If you aren’t making sure that you have the best healthcare team you can get, then I hope that after you’re done reading my article, you will start to reflect on your healthcare team in order to decide whether they are the right fit to look after the most precious thing you have, your health. I call it a healthcare team because they should all be working together to get you better. Many of us just stick with the doctor we were referred to or the physiotherapist that is just around the block, but when you have an autoimmune disease, it’s important that those that are taking care of you have your best interest at heart and know about your disease because without my health, there is no me.
If I can give any advice, it’s to make sure you have a good relationship with your rheumatologist/specialist. They are making decisions about your health and if you have Ankylosing Spondylitis, early intervention and proper disease management can be life changing. They are also the person that will have to go to bat for you if your disease ever becomes so unmanageable that you have to decrease your work hours, get work accommodations or if you can no longer work. Many of us don’t want to think about that but it happened to me at a young age and out of nowhere. So much of what happens with LTDI (Long Term Disability Insurance) or any disability claim through the government (ODSP, CPP) is based on your rheumatologist’s notes, letters they write for you and forms they fill out requested by your employer, the government, or your insurance provider. If you don’t have a good relationship, or if your doctor doesn’t have good communication skills, or if you don’t think your doctor will have your back, do some research and find a new one. You deserve the best care and every doctor isn’t as invested as you may need them to be. I will say, most of the doctors that I have encountered have been amazing. Talk to your doctor. Be human with them. They are human too and a human connection can be very powerful. Having someone who believed in me because they witnessed my entire decline themselves was empowering. My rheumatologist knew I was trying to live a “normal” life. I was young and didn’t want to accept what was happening to me. I would push myself to work more only to have to pull back again because of a flare or an infection. So after years of this back and forth battle, when I finally understood that my body just couldn’t handle more, she was there to tell the world for me.

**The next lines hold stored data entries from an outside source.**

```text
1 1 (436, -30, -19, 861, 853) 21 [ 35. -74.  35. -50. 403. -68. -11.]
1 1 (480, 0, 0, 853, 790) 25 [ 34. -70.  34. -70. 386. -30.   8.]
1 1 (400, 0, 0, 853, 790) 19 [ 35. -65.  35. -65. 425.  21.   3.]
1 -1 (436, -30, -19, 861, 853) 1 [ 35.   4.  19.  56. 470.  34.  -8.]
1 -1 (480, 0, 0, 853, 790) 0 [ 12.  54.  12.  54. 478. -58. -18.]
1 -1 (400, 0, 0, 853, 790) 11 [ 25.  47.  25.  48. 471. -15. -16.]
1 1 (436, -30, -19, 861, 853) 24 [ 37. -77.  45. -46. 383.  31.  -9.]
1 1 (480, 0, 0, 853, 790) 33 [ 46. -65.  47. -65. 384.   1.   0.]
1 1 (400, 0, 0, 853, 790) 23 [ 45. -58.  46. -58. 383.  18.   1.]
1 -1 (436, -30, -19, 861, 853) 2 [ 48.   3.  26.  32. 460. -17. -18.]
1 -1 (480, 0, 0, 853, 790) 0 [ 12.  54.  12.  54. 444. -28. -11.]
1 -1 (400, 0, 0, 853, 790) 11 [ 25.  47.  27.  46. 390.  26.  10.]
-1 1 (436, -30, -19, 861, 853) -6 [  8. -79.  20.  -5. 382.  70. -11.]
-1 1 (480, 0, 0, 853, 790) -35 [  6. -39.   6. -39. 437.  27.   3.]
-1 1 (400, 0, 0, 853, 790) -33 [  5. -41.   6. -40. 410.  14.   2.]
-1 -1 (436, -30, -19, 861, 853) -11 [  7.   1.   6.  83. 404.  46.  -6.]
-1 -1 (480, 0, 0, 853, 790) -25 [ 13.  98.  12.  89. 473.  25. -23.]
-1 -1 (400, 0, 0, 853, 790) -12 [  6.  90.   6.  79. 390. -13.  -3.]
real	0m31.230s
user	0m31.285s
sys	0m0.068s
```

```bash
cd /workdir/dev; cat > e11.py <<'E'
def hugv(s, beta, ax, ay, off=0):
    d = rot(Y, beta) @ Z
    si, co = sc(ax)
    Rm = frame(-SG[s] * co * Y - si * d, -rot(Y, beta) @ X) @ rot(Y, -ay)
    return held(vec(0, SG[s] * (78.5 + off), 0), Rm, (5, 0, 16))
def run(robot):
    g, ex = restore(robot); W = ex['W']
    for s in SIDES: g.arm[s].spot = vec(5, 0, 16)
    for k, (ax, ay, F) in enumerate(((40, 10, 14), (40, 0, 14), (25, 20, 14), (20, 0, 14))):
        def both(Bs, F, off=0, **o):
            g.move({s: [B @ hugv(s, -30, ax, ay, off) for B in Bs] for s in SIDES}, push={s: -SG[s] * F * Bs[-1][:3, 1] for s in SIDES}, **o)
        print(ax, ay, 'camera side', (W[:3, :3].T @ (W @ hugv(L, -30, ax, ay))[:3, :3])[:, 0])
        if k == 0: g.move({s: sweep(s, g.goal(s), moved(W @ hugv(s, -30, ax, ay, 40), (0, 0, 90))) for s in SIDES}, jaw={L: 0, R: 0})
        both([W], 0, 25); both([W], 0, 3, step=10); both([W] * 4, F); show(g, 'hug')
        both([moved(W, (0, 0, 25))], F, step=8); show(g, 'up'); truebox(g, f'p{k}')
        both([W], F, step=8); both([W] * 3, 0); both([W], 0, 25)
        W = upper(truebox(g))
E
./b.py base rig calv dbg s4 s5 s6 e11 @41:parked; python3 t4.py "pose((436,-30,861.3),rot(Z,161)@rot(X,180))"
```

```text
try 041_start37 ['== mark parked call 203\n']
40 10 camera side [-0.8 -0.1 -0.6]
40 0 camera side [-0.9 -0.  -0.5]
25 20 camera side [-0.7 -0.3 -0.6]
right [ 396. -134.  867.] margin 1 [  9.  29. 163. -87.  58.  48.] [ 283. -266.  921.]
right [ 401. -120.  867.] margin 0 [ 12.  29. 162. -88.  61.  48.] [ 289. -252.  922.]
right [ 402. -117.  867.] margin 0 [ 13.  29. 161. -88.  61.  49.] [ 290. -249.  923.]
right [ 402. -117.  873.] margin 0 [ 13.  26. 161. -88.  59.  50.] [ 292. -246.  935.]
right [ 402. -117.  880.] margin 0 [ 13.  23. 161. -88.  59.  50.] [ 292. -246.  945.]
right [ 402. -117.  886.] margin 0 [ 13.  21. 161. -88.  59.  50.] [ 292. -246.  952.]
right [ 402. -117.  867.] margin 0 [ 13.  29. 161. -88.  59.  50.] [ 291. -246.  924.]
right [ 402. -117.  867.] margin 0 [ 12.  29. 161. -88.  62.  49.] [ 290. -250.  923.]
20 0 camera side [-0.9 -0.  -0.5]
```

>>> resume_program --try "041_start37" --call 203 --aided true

Another really important member of my healthcare team is my physiotherapist. I’ve had several different physiotherapists and I just kept looking until I found the right fit for me. There were times when I stopped going to physio because I didn’t see the benefit. Now that I found the right one, she has become a valuable member of my team. She is there for pain management with acupuncture moving needles, the TENS machine or just to stretch out my body. Or, if I’m having a good day, she gets me working out. Having a physiotherapist that understands your disease is worth searching for. Don’t be afraid to ask them questions about what their plan would be for someone with your disease. You can interview them and assess whether they are the right fit for you.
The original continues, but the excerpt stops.